Dampak Sosial dan Hukum Sekilas, klaim tersebut memicu kegaduhan di kalangan alumni SMAN 6 Solo dan pihak sekolah. Berbagai rekan seangkatan Presiden merasa resah, beberapa guru sekolah juga mempertanyakan kebenaran isu itu, hingga akhirnya laporan resmi dilayangkan ke pihak kepolisian.
Jaksa Penuntut Umum (JPU) Apriyanto memaparkan dalam sidang bahwa video tersebut tidak hanya menebar kabar bohong, tetapi juga berpotensi menodai nama baik Presiden dan merusak ketenteraman umum. Terdapat dakwaan melanggar Undang-Undang Informasi dan Transaksi Elektronik (UU ITE), penyiaran berita bohong, dan penistaan agama.
Proses Persidangan Sejak laporan masuk ke kepolisian, proses hukum berjalan selama kurang lebih empat bulan. Berbagai saksi dihadirkan, termasuk guru, saksi ahli untuk menilai keaslian ijazah, serta pihak-pihak yang merasa dirugikan oleh konten tersebut. Dalam persidangan pembacaan putusan, majelis hakim yang diketuai Bambang Ariyanto menegaskan bahwa unsur keonaran telah terbukti secara sah dan meyakinkan.
Pertimbangan Vonis Majelis hakim menilai tindakan terdakwa telah menimbulkan kegaduhan di masyarakat, memicu pertanyaan dan keresahan terhadap lembaga pendidikan, serta merendahkan citra institusi negara. Oleh karena itu, hukuman enam tahun penjara dijatuhkan sejalan dengan tuntutan awal JPU, mengacu pada Pasal 14 ayat 1 UU Nomor 1 Tahun 1946 tentang Peraturan Umum Hukum Pidana jo. Pasal 55 ayat 1 KUHP.

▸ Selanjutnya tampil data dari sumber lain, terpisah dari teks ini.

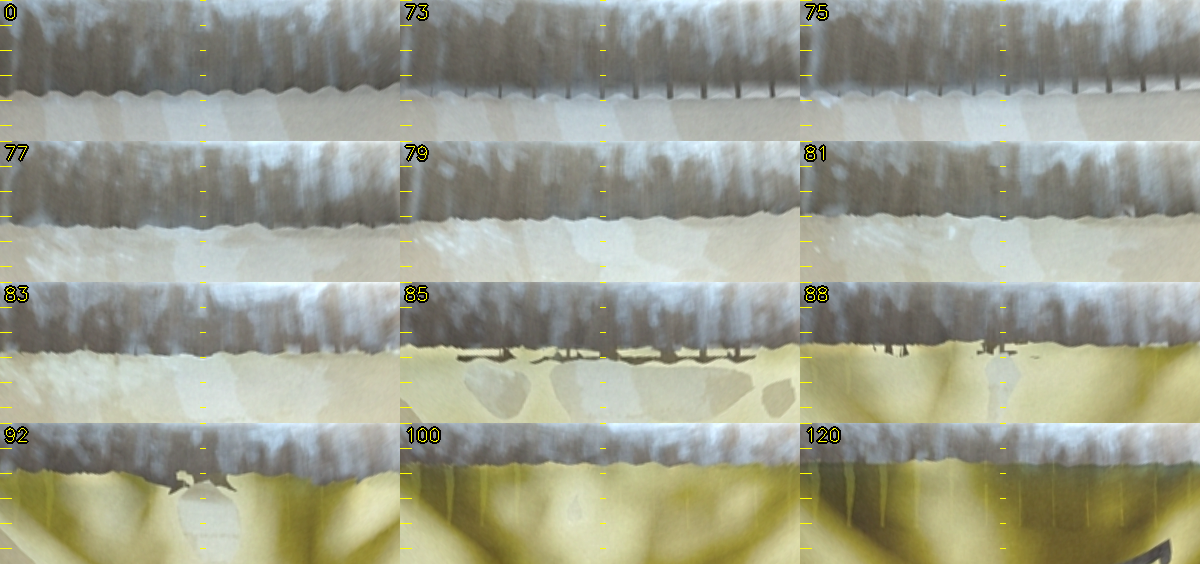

Reaksi Para Pihak Usai vonis dibacakan, Gus Nur mengaku akan mempelajari putusan tersebut untuk kemungkinan banding. Sementara itu, kuasa hukum Bambang Tri menganggap vonis itu terlalu berat, sebab kliennya hanya "mengungkap data lapangan" dan tidak berniat memprovokasi massa.
Analisis & Implikasi
Kelindan antara kebebasan berekspresi dan batas hukum ITE menjadi sapu jagat perdebatan. Para pengamat menilai, perlu ada peningkatan literasi digital agar masyarakat tidak mudah terpengaruh hoaks yang dikemas dengan strategi persuasion.
Kesimpulan Vonis enam tahun penjara bagi Bambang Tri dan Gus Nur menegaskan bahwa aparat penegak hukum serius menangani penyebaran hoaks berkedok penelitian. Bagi konten kreator, kasus ini menjadi peringatan agar selalu memverifikasi sumber dan data sebelum mengunggah materi yang memiliki implikasi luas bagi nama baik individu maupun institusi negara.